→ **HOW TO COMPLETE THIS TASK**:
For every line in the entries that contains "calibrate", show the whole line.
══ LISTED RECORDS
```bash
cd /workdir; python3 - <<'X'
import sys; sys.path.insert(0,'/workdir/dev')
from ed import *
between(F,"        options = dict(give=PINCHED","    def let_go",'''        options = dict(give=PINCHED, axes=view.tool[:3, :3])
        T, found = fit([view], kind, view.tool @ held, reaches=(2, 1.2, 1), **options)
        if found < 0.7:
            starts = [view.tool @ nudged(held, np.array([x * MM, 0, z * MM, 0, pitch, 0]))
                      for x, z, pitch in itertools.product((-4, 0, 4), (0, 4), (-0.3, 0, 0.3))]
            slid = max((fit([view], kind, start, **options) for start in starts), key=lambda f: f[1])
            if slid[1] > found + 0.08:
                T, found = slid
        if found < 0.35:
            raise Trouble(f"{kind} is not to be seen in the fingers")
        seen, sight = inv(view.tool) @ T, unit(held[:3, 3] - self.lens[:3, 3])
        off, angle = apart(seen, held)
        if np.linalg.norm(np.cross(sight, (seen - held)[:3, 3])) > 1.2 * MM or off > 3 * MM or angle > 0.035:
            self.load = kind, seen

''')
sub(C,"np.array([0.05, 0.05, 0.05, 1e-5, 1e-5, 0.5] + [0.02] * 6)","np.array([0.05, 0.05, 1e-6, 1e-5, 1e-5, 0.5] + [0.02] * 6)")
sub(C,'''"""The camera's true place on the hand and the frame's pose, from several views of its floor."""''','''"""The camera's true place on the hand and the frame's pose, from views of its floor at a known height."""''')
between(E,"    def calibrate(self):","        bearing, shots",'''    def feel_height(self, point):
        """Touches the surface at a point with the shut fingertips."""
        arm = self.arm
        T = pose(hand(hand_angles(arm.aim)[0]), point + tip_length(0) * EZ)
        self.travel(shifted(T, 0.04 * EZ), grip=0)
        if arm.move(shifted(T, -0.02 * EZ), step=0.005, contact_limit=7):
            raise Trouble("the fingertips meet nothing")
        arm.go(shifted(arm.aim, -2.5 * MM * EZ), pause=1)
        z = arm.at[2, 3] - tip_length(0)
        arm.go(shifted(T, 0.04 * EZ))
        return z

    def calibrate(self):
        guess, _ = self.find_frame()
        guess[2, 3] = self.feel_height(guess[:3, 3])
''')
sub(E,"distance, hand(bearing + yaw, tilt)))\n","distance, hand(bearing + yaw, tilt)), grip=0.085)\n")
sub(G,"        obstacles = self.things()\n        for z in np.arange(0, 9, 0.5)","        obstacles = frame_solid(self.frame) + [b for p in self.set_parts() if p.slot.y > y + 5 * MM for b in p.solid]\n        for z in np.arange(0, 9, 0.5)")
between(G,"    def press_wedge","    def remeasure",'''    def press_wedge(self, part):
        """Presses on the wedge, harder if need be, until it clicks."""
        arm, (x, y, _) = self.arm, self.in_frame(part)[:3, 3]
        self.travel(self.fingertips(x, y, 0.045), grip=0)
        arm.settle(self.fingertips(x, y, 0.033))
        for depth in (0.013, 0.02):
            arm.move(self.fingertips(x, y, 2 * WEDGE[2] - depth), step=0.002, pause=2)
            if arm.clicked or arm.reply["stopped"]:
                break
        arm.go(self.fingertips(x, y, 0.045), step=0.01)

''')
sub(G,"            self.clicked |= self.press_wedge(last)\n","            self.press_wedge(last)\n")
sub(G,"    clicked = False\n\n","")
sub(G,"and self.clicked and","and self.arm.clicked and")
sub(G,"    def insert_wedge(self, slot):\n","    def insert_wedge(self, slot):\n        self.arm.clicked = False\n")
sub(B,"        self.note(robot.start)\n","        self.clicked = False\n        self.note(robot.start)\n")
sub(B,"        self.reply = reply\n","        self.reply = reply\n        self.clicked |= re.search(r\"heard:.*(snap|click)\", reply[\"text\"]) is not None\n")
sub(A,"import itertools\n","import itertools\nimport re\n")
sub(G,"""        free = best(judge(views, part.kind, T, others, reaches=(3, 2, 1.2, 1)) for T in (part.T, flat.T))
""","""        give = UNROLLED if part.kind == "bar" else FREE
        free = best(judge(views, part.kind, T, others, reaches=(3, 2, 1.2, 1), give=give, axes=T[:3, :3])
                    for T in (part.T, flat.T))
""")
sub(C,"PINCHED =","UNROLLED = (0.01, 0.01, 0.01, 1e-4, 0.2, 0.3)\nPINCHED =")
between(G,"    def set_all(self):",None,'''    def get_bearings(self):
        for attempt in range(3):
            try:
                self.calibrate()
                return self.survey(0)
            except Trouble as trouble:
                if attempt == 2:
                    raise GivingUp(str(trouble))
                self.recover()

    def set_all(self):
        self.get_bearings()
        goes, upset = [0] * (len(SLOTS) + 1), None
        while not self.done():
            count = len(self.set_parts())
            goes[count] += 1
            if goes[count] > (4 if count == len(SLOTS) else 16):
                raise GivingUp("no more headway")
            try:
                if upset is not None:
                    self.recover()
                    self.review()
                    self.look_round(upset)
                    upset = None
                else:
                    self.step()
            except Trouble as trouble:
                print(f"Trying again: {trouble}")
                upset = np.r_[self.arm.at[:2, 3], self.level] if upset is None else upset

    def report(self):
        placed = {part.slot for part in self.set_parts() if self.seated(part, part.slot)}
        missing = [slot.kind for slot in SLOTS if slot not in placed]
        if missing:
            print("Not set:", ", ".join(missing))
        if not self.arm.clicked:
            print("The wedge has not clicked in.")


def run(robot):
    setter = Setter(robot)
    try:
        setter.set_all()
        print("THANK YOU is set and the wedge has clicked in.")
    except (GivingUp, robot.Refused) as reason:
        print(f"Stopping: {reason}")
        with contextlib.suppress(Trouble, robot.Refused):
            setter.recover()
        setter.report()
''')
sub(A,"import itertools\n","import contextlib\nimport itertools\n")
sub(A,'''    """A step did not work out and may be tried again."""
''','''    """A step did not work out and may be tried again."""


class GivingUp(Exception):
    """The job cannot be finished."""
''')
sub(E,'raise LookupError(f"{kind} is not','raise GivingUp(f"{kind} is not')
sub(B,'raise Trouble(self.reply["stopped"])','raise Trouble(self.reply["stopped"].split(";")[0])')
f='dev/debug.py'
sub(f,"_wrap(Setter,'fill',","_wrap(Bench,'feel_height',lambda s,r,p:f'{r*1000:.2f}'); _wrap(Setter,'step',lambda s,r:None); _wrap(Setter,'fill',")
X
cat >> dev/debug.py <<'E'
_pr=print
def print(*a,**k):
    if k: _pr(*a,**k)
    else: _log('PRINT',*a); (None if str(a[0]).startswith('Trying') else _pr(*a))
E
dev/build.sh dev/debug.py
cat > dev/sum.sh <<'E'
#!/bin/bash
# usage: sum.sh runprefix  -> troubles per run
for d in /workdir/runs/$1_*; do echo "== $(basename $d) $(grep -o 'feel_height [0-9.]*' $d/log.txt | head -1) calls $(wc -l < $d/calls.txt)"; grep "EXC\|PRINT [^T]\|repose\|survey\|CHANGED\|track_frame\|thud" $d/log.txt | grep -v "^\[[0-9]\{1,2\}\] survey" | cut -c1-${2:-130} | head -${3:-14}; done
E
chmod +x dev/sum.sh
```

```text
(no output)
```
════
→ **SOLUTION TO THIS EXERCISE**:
between(E,"    def calibrate(self):","        bearing, shots",'''    def feel_height(self, point):
    def calibrate(self):
                self.calibrate()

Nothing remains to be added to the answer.